菊軽は、お盆を二つ持ちながら裸踊りをしている。
「すわけくんはじさる~♪ かくきさんとむひおかくんはけんか~♪ ろうきしょのぬきうりひょうさ~♪」
菊軽の口から悲しそうな歌声が聞こえてきた。
格樹が仰向けになって倒れていると、右腕、左腕、両足を何者かに押さえつけられた。
「いつの間に!?」
四肢を押さえつけている者達の顔を見る。
右腕は重坂、左腕は川鳩、両足は黒伏だ。
重坂の口が開いた。
「偽装請負、多重派遣、過重労働、残業代不支払い、パワハラ……。椎尾格樹、お前が立ち上げたプロジェクトのせいで、ディスクリミネーションソフトは他社を巻き込みながら数々の違法行為に走り、多くの人を傷つけ、挙句の果てに死者まで出した。よって、お前を処刑する」
格樹に向かって言い放ったその口調は、冷たくて重たかった。
「多重派遣? それはエヌデストウルが派遣や下請けをよこしたからだろ!」
格樹が重坂に向かって吠えた。
「日本の企業は、安易に正社員を解雇できない。だから、派遣や下請けに頼る。それくらいは視野に入れるべきだ。だが、常駐が全てエヌデストウルの正社員だったとしても、お前達が違法行為をしていた事に変わりはない」
「……違法行為は認めるよ。だが、それくらいしないと、大手に対抗する事は、できない。それに、ボクは大作を作ってみたかった。できるだけ短い期間で開発して、注目を集めたかった」
「だからといって、違法行為をしていいというわけではない。多くの企業がそのような事をしたら、競争が激化し、限界を超えて酷使された社員達は疲弊する。おまけに、労働に見合った給料が、与えられない。疲れ果てた上、まともな生活を送る時間も金も無い社員達の人生は、狂いかねない。

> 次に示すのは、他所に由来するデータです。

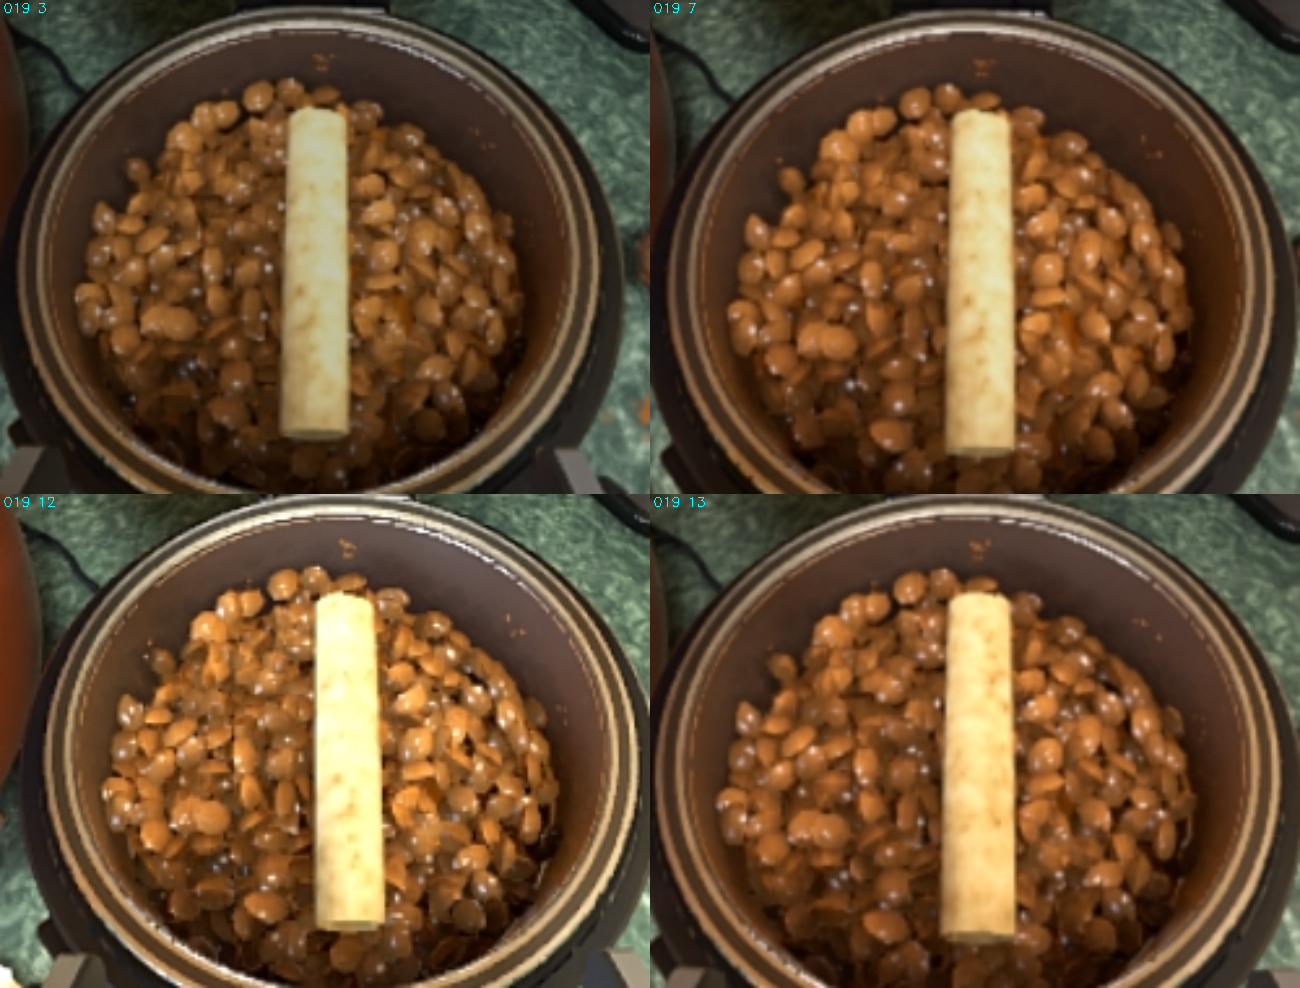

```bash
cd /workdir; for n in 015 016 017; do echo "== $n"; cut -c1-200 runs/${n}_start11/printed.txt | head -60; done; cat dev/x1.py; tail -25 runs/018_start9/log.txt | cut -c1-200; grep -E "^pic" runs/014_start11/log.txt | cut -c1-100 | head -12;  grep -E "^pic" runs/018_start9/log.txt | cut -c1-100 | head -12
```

行きつく先は企業の、ひいては国家の滅亡だ」
「くっ……」
格樹は唇を噛みしめた。
「筒抜先生ー!」
川鳩が大きな声で言うと、格樹達のいる所に一人の老人――筒抜――が歩いて来た。
「待たせたな」
筒抜がそう言うと、川鳩は「いえいえ」と言った。
「な!!」
格樹は頭のそばに立つ筒抜の姿を見て驚いた。
全裸である。
「処刑をお願いします」
川鳩が言うと筒抜は「うむ」と言って頷き、そっぽを向いてしゃがんだ。
「まさか……」
格樹の口から声が漏れた。
筒抜は、いわゆる「うんこ座り」の姿勢をしており、格樹の顔から十センチ程上の所には、筒抜の尻がある。
「むんっ……!」
筒抜は力んだ。
「やっ! やめてくれえええええーっ!!!」
格樹が叫んだ。
筒抜の尻から茶色いものが出てくる。
ぼっ! とん!
ぶっ! ぶじゅっ! ぶじゅじゅじゅじゅ……っ! ぷりっ! ぷうっ!
「ぎゃあああああああーっ!!!」
格樹は、うつ伏せのまま絶叫した。
店内の客が一斉に格樹の方に振り向く。
「あの……お客さん」
バーテンダーが、おろおろしながら格樹に言った。
しかし、カウンターでうつ伏せになりながら眠り続ける格樹は、当分、目を覚ましそうにない。